Kelsa was the goblin Queen who'd ordered me captured, tortured, raped and left to die, all at the orders of an elf whose grand plan included stealing Wyatt's free will. I killed her a few months ago, at the same time the rest of the goblins went underground. Seeing her name carved on the leg of a dead human said one clear thing to me: this was fucking personal.

* * *

After Wyatt took a few pictures of the carved name with his phone, we put the body back and then got the hell out of there. I texted Milo and Marcus that we were leaving, so they'd meet us at the arranged location.

They were already waiting when we arrived, leaning against the metal barrier that protected one side of the sidewalk from a steep drop into the Anjean River, as though they had every right to be loitering there at one-thirty in the morning. The rush of the river below us was the only real sound as Wyatt and I made our way toward them.

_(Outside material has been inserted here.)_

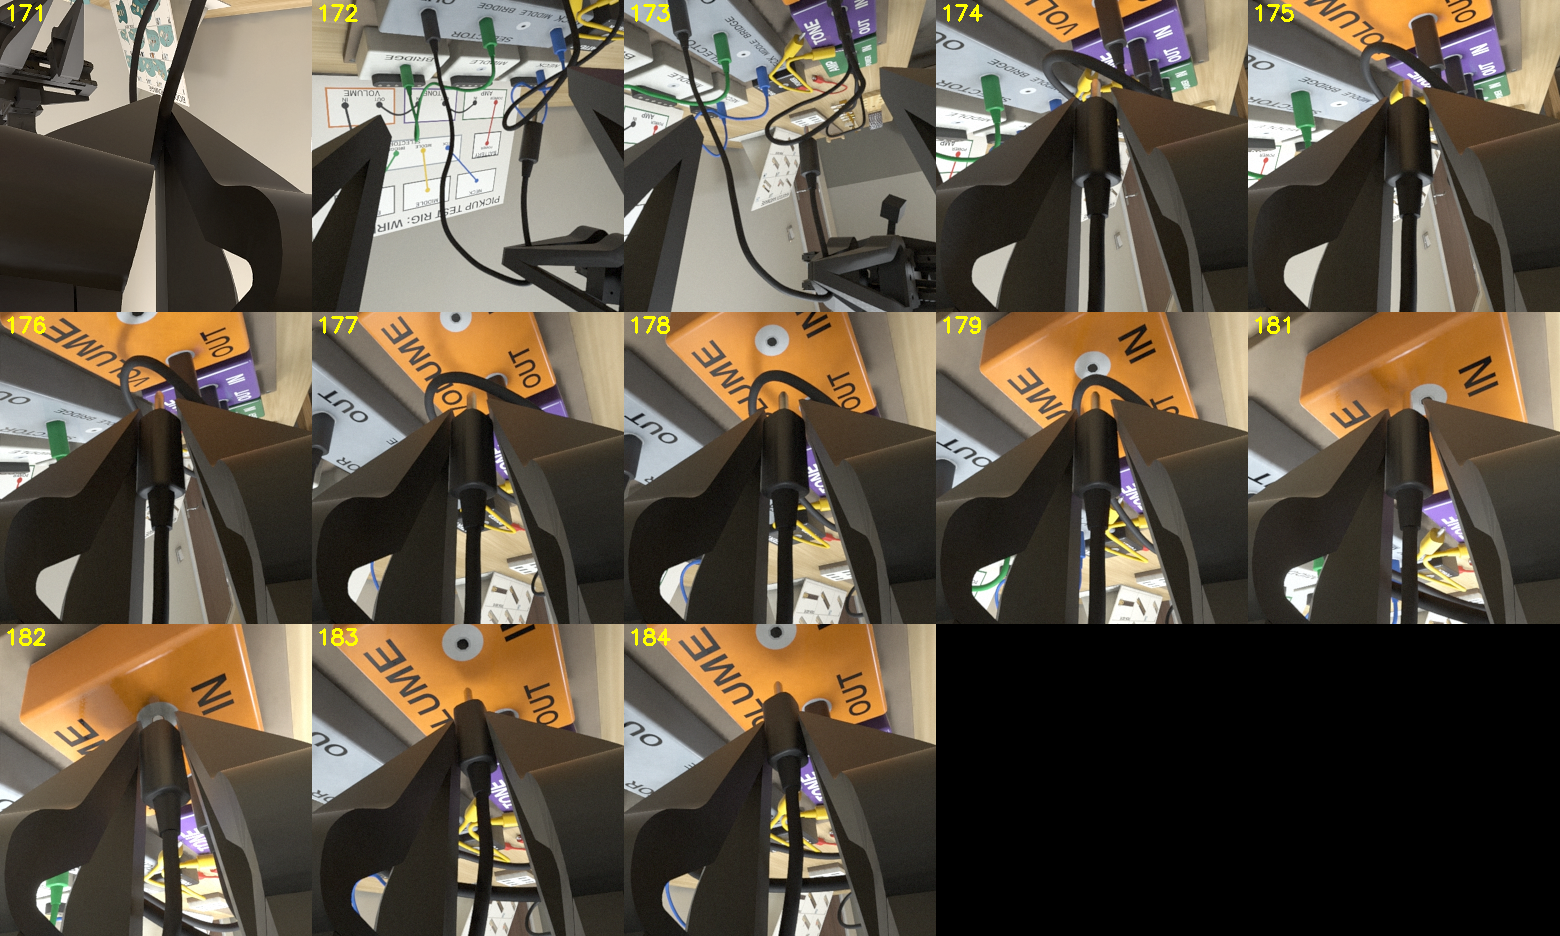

I was still a little shaky after our morgue trip and had broken a sweat the instant we stepped outside into the humid late-summer air. Usually I'm better at hiding my immediate need to vomit, but I must not have been doing a very good job on approach because Milo stood up straight as soon as he got a good look.

"Evy?" he said.

"I'm okay," I replied.

"That bad?"

"Worse, but it was definitely goblins."

"This behavior is extremely unusual," Marcus said. He hadn't moved from his casual lean against the rail, and the female in me appreciated the way he could make such a simple stance look sexy. Marcus was tall and muscular (but not muscle bound), with tan skin and long, black hair he liked to wear in a ponytail at the nape of his neck. A little bit of scruff on his chin—not quite a goatee, but more than a soul patch—gave him a look I could only describe as "pirate."

Contrast to Milo Gant, who was about my height of five-foot-seven, and lean enough to occasionally appear scrawny, despite his speed and strength. He had sandy brown hair and brown eyes that, once upon a time, I'd have described as kind. Nowadays they were mostly cold. Mostly, depending on the company he kept. Lately Marcus was one of the only people who could make Milo smile.

"There was more," Wyatt said and held out his phone. "They're making this personal for Evy."

Marcus studied the image, while Milo blanched and looked away—the photo did have an unfortunate angle of the dead man's mangled testicles. "What's your assessment?" Marcus asked.

"That whatever's happening isn't random," Wyatt replied. "We know the goblin warriors can't plan for shit, so at least one of the Queens has been cooking this up for a while. Maybe since Kelsa died."

"Could it be tied to the Fey?"

"Possibly. They followed orders from an elf once, so it isn't outside the realm of possibility for them to follow the orders of a sprite."